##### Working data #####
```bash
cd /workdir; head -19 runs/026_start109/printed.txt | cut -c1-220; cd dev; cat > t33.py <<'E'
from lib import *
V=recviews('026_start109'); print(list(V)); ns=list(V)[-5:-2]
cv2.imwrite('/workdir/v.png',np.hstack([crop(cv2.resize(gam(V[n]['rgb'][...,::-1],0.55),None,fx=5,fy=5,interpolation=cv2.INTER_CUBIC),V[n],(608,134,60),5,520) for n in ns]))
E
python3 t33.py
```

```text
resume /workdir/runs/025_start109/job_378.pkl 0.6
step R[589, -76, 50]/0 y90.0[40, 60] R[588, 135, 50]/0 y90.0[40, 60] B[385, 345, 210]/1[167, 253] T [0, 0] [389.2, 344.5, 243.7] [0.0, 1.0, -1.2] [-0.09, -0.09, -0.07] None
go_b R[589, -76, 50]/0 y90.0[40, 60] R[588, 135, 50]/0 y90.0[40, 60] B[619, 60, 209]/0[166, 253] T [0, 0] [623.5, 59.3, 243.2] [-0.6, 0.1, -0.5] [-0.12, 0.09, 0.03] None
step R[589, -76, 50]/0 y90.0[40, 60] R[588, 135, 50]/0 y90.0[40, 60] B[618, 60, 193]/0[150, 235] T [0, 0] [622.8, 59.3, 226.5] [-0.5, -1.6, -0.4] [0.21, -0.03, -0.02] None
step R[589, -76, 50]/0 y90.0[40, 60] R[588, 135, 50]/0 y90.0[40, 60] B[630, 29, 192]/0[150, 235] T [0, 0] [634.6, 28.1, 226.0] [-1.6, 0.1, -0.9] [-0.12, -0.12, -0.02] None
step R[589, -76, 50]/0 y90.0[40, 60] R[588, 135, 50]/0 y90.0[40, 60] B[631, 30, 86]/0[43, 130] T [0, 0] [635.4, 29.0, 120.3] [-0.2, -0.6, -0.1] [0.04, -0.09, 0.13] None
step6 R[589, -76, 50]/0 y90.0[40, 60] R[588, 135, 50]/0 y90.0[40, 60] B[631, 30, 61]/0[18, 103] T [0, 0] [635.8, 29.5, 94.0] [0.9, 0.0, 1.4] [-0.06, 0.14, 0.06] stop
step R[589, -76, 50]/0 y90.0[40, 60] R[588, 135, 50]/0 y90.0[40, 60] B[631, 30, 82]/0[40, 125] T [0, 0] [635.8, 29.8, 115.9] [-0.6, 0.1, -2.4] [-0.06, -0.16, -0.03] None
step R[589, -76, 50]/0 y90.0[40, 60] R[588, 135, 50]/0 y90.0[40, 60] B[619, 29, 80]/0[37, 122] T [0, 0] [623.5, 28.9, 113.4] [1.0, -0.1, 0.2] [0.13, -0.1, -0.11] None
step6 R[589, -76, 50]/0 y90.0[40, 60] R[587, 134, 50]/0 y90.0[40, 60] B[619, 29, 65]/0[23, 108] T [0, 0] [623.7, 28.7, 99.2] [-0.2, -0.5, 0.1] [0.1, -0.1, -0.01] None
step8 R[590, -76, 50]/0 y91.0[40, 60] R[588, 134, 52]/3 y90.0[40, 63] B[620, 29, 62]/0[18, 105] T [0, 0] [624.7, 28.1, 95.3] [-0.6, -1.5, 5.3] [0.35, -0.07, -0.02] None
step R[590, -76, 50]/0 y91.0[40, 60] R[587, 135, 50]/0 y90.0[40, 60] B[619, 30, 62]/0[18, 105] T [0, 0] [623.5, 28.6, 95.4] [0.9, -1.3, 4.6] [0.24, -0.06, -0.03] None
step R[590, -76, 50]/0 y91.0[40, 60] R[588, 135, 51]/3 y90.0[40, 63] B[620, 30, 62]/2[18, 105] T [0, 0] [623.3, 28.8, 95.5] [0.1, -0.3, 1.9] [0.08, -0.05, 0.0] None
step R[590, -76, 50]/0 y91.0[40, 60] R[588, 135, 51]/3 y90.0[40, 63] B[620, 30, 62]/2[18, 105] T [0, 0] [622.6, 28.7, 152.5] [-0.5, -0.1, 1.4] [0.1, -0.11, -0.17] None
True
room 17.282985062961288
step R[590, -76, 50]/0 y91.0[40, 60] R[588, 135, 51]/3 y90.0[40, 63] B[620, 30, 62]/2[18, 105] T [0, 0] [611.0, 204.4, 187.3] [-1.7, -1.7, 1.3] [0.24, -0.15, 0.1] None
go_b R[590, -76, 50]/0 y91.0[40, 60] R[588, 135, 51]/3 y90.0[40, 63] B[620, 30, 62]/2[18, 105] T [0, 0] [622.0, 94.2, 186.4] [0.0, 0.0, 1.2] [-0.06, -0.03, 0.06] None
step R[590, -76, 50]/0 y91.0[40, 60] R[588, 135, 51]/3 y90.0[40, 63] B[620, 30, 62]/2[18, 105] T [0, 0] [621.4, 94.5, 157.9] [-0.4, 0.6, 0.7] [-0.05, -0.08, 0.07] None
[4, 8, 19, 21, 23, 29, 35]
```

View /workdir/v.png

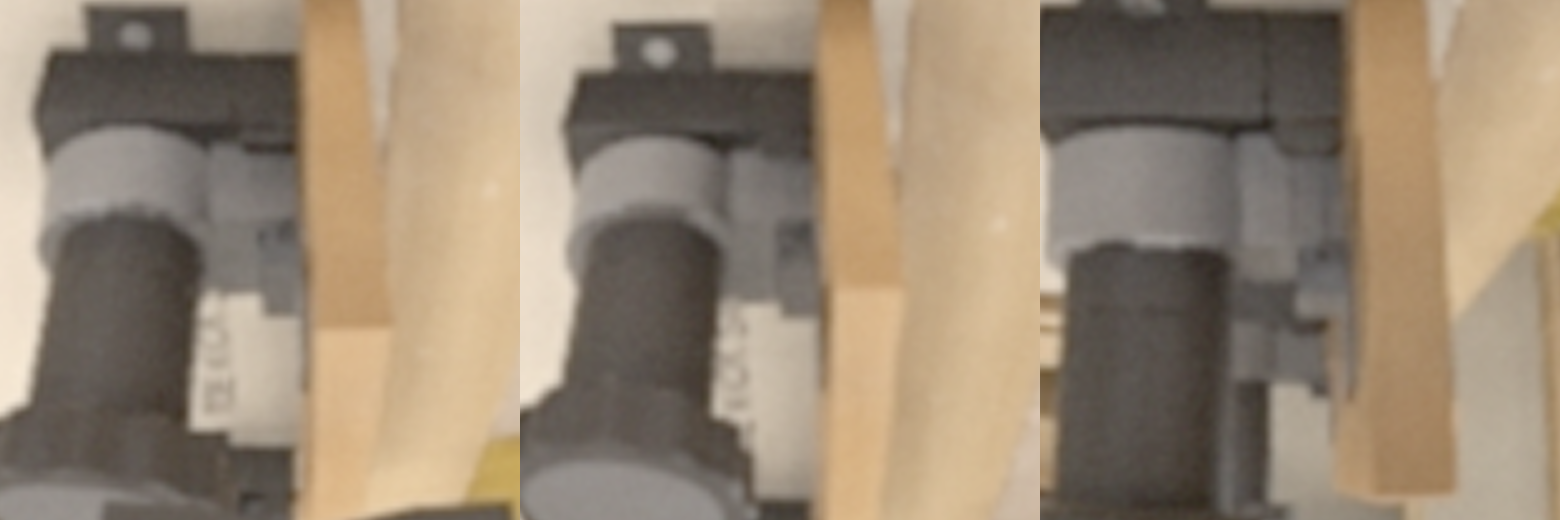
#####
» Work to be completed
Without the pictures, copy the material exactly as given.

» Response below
```bash
cd /workdir; head -19 runs/026_start109/printed.txt | cut -c1-220; cd dev; cat > t33.py <<'E'
from lib import *
V=recviews('026_start109'); print(list(V)); ns=list(V)[-5:-2]
cv2.imwrite('/workdir/v.png',np.hstack([crop(cv2.resize(gam(V[n]['rgb'][...,::-1],0.55),None,fx=5,fy=5,interpolation=cv2.INTER_CUBIC),V[n],(608,134,60),5,520) for n in ns]))
E
python3 t33.py
```

```text
resume /workdir/runs/025_start109/job_378.pkl 0.6
step R[589, -76, 50]/0 y90.0[40, 60] R[588, 135, 50]/0 y90.0[40, 60] B[385, 345, 210]/1[167, 253] T [0, 0] [389.2, 344.5, 243.7] [0.0, 1.0, -1.2] [-0.09, -0.09, -0.07] None
go_b R[589, -76, 50]/0 y90.0[40, 60] R[588, 135, 50]/0 y90.0[40, 60] B[619, 60, 209]/0[166, 253] T [0, 0] [623.5, 59.3, 243.2] [-0.6, 0.1, -0.5] [-0.12, 0.09, 0.03] None
step R[589, -76, 50]/0 y90.0[40, 60] R[588, 135, 50]/0 y90.0[40, 60] B[618, 60, 193]/0[150, 235] T [0, 0] [622.8, 59.3, 226.5] [-0.5, -1.6, -0.4] [0.21, -0.03, -0.02] None
step R[589, -76, 50]/0 y90.0[40, 60] R[588, 135, 50]/0 y90.0[40, 60] B[630, 29, 192]/0[150, 235] T [0, 0] [634.6, 28.1, 226.0] [-1.6, 0.1, -0.9] [-0.12, -0.12, -0.02] None
step R[589, -76, 50]/0 y90.0[40, 60] R[588, 135, 50]/0 y90.0[40, 60] B[631, 30, 86]/0[43, 130] T [0, 0] [635.4, 29.0, 120.3] [-0.2, -0.6, -0.1] [0.04, -0.09, 0.13] None
step6 R[589, -76, 50]/0 y90.0[40, 60] R[588, 135, 50]/0 y90.0[40, 60] B[631, 30, 61]/0[18, 103] T [0, 0] [635.8, 29.5, 94.0] [0.9, 0.0, 1.4] [-0.06, 0.14, 0.06] stop
step R[589, -76, 50]/0 y90.0[40, 60] R[588, 135, 50]/0 y90.0[40, 60] B[631, 30, 82]/0[40, 125] T [0, 0] [635.8, 29.8, 115.9] [-0.6, 0.1, -2.4] [-0.06, -0.16, -0.03] None
step R[589, -76, 50]/0 y90.0[40, 60] R[588, 135, 50]/0 y90.0[40, 60] B[619, 29, 80]/0[37, 122] T [0, 0] [623.5, 28.9, 113.4] [1.0, -0.1, 0.2] [0.13, -0.1, -0.11] None
step6 R[589, -76, 50]/0 y90.0[40, 60] R[587, 134, 50]/0 y90.0[40, 60] B[619, 29, 65]/0[23, 108] T [0, 0] [623.7, 28.7, 99.2] [-0.2, -0.5, 0.1] [0.1, -0.1, -0.01] None
step8 R[590, -76, 50]/0 y91.0[40, 60] R[588, 134, 52]/3 y90.0[40, 63] B[620, 29, 62]/0[18, 105] T [0, 0] [624.7, 28.1, 95.3] [-0.6, -1.5, 5.3] [0.35, -0.07, -0.02] None
step R[590, -76, 50]/0 y91.0[40, 60] R[587, 135, 50]/0 y90.0[40, 60] B[619, 30, 62]/0[18, 105] T [0, 0] [623.5, 28.6, 95.4] [0.9, -1.3, 4.6] [0.24, -0.06, -0.03] None
step R[590, -76, 50]/0 y91.0[40, 60] R[588, 135, 51]/3 y90.0[40, 63] B[620, 30, 62]/2[18, 105] T [0, 0] [623.3, 28.8, 95.5] [0.1, -0.3, 1.9] [0.08, -0.05, 0.0] None
step R[590, -76, 50]/0 y91.0[40, 60] R[588, 135, 51]/3 y90.0[40, 63] B[620, 30, 62]/2[18, 105] T [0, 0] [622.6, 28.7, 152.5] [-0.5, -0.1, 1.4] [0.1, -0.11, -0.17] None
True
room 17.282985062961288
step R[590, -76, 50]/0 y91.0[40, 60] R[588, 135, 51]/3 y90.0[40, 63] B[620, 30, 62]/2[18, 105] T [0, 0] [611.0, 204.4, 187.3] [-1.7, -1.7, 1.3] [0.24, -0.15, 0.1] None
go_b R[590, -76, 50]/0 y91.0[40, 60] R[588, 135, 51]/3 y90.0[40, 63] B[620, 30, 62]/2[18, 105] T [0, 0] [622.0, 94.2, 186.4] [0.0, 0.0, 1.2] [-0.06, -0.03, 0.06] None
step R[590, -76, 50]/0 y91.0[40, 60] R[588, 135, 51]/3 y90.0[40, 63] B[620, 30, 62]/2[18, 105] T [0, 0] [621.4, 94.5, 157.9] [-0.4, 0.6, 0.7] [-0.05, -0.08, 0.07] None
[4, 8, 19, 21, 23, 29, 35]
```

View /workdir/v.png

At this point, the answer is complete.